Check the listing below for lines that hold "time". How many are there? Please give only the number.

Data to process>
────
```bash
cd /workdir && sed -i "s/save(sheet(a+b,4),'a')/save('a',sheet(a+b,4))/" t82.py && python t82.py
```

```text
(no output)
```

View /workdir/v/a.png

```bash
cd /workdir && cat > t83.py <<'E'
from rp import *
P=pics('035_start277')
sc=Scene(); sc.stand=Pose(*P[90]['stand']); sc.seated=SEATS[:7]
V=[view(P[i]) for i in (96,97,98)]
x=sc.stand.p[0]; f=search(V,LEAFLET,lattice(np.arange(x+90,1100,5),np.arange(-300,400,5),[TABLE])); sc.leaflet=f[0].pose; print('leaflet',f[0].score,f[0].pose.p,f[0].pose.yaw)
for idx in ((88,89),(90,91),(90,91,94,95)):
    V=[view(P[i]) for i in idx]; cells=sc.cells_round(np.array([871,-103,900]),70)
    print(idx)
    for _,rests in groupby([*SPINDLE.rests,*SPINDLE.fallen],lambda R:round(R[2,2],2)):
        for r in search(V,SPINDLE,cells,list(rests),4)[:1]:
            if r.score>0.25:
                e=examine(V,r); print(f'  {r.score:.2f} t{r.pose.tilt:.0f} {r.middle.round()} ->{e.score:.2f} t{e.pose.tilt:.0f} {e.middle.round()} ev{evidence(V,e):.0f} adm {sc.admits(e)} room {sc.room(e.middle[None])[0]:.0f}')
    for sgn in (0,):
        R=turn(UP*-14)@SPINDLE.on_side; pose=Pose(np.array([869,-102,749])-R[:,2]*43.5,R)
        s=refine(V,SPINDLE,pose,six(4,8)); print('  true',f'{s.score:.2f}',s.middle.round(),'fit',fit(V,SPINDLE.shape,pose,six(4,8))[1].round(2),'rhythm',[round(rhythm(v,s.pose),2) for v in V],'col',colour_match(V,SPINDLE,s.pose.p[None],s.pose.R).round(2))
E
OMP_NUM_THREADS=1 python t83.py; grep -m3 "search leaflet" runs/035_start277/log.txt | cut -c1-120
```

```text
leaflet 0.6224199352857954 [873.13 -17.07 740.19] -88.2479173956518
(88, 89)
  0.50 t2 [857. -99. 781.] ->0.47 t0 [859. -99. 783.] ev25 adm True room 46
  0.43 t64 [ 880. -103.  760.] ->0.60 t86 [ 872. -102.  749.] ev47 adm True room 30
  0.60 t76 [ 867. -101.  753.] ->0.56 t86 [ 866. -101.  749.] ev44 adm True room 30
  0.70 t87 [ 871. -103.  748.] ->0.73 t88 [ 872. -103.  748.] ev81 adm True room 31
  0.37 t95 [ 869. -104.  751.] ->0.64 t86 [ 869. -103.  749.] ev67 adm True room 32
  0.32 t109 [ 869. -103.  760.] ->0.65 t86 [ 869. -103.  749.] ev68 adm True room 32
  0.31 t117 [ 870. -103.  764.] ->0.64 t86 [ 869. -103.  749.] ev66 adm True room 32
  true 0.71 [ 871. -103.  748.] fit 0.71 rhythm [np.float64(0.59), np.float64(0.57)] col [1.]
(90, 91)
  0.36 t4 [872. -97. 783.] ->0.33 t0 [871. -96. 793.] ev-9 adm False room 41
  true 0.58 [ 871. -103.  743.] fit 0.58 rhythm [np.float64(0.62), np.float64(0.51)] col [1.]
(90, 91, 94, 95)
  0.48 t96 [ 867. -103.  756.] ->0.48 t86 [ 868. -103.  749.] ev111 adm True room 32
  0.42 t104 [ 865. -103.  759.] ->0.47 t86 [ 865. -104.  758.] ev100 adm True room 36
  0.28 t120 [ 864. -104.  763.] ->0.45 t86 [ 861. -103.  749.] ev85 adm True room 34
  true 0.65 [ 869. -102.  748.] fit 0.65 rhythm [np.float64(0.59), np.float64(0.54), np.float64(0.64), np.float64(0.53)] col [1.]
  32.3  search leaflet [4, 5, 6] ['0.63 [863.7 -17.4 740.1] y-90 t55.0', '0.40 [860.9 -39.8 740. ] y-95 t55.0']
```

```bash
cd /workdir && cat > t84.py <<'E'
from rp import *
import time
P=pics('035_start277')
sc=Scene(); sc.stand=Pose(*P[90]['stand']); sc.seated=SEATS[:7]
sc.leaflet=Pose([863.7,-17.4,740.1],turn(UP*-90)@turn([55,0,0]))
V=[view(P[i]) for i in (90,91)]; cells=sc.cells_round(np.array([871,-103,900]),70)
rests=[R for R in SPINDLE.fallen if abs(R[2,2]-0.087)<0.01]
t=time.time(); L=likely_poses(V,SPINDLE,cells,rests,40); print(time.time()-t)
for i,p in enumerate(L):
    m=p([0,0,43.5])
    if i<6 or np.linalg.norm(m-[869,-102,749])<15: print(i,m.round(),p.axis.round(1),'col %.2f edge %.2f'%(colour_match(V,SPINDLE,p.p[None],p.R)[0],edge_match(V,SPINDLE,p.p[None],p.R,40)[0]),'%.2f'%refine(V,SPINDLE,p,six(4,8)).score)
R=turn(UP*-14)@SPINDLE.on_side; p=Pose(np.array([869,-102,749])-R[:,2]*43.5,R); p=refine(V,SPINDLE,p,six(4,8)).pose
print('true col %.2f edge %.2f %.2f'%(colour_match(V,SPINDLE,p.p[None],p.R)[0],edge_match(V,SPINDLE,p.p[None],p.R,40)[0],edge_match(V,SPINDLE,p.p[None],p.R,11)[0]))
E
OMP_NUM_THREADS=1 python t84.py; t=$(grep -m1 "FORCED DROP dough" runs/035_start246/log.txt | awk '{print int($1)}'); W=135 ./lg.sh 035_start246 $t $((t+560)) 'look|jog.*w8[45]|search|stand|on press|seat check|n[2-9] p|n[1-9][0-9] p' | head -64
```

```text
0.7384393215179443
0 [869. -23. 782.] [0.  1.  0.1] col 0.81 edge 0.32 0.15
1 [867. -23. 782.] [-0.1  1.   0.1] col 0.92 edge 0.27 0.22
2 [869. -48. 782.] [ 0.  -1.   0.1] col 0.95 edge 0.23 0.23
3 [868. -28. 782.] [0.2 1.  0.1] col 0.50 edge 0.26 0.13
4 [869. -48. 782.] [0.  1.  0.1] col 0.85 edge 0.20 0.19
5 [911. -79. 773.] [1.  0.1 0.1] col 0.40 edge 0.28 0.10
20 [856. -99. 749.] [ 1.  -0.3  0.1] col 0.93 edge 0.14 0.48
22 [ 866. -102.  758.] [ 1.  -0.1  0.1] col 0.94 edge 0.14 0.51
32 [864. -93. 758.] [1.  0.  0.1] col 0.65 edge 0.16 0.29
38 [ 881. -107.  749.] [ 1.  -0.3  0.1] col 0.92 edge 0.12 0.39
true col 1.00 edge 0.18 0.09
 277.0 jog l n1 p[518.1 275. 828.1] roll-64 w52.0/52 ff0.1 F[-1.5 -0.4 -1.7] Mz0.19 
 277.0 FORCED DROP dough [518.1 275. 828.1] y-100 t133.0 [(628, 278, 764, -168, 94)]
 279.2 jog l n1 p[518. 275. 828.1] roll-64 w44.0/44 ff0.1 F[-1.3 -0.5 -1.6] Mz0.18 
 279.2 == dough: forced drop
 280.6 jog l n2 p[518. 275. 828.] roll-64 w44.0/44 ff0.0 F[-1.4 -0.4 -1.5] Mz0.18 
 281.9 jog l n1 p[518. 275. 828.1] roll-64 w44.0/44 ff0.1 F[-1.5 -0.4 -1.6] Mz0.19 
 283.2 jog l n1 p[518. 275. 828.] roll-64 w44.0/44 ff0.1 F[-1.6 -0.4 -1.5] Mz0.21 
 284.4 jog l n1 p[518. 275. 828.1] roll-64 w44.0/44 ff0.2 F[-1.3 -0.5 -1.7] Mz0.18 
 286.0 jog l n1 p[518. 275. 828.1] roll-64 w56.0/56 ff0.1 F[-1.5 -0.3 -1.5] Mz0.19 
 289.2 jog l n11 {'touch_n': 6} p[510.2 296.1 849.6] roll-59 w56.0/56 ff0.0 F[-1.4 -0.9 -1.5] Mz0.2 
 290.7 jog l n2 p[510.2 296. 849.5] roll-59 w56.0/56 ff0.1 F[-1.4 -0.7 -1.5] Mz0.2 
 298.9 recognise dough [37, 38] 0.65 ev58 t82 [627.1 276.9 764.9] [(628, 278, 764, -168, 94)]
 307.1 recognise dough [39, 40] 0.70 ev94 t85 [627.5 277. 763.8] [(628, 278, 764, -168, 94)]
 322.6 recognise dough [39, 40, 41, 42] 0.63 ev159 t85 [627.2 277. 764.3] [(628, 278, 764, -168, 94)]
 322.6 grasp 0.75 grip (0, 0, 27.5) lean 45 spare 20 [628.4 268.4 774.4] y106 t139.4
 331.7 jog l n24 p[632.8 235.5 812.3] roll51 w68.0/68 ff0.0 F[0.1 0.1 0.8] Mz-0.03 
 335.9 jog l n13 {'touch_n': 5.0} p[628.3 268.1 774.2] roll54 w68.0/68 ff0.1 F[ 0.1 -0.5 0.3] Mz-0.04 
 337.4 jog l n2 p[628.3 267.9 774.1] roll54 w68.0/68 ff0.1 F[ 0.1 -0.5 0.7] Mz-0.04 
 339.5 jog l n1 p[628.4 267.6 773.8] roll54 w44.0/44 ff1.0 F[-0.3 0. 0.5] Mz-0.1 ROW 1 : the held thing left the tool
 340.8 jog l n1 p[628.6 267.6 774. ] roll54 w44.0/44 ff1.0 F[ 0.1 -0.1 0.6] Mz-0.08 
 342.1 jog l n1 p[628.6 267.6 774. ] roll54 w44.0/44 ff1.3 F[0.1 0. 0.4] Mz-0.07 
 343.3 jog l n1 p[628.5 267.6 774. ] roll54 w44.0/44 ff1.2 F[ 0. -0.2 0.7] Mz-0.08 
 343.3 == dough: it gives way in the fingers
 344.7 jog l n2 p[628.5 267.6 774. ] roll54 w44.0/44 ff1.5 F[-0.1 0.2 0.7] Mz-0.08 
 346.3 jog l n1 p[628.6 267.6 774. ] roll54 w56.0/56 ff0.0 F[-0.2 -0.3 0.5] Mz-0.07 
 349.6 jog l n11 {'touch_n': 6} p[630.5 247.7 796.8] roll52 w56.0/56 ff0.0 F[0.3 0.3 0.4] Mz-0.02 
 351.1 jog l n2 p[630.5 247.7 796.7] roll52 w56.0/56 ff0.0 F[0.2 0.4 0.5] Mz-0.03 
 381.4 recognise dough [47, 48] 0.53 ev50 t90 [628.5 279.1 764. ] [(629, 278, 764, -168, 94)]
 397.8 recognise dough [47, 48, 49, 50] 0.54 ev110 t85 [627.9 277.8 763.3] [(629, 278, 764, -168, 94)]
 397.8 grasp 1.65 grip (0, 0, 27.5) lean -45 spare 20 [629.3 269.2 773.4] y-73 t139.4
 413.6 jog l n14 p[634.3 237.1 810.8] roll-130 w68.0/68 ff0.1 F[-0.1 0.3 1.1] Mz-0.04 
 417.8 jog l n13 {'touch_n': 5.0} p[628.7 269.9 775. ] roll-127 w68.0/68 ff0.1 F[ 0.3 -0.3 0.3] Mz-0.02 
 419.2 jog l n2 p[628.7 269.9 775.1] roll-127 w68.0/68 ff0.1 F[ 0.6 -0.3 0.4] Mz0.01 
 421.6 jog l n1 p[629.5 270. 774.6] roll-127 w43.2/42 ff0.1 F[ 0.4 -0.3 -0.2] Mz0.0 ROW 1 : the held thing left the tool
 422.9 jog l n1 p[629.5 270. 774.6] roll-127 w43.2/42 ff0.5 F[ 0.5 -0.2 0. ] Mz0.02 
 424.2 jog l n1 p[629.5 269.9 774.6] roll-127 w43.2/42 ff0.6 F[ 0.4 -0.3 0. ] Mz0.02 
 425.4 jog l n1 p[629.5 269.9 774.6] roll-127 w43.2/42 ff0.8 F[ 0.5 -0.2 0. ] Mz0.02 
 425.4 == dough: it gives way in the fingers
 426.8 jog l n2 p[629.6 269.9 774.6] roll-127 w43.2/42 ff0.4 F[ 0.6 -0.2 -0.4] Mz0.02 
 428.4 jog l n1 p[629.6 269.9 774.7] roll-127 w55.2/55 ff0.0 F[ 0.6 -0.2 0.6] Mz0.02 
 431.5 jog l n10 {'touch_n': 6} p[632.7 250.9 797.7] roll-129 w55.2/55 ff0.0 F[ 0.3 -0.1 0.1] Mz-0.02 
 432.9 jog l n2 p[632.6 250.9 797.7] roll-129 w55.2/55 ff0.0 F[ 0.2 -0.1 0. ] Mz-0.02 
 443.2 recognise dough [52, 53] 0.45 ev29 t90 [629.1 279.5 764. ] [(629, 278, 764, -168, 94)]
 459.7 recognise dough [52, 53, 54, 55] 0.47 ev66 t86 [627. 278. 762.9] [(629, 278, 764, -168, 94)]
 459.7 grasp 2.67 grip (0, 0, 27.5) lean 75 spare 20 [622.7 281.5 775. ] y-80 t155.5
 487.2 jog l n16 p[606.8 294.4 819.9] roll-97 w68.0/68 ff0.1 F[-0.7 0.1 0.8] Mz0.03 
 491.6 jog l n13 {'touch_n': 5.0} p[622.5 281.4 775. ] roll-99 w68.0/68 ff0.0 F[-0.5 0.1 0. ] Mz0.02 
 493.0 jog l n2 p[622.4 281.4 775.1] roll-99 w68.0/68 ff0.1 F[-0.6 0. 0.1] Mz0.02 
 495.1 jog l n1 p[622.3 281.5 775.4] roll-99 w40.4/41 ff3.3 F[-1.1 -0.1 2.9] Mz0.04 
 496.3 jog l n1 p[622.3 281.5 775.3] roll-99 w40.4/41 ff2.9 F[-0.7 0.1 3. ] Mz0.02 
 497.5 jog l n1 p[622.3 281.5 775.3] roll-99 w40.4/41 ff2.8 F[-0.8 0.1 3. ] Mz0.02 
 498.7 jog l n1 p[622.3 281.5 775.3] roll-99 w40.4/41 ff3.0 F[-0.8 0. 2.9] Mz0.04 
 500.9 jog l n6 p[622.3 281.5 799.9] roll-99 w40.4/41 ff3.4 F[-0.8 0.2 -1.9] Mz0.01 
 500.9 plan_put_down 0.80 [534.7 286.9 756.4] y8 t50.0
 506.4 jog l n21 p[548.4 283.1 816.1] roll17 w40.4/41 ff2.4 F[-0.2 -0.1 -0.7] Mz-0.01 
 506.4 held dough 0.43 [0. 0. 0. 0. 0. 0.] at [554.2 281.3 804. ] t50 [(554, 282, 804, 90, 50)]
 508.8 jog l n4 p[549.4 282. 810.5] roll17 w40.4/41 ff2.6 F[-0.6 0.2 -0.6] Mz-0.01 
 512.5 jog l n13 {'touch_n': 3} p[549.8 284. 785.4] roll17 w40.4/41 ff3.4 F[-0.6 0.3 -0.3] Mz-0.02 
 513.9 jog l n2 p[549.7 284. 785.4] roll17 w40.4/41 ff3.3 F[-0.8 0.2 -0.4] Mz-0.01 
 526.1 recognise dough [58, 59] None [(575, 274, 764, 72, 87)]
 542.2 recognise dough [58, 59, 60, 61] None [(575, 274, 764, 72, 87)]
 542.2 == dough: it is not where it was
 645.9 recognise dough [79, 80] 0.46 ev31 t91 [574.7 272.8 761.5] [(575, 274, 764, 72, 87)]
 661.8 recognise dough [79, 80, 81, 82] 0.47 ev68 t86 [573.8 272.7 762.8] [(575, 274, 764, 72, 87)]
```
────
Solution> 2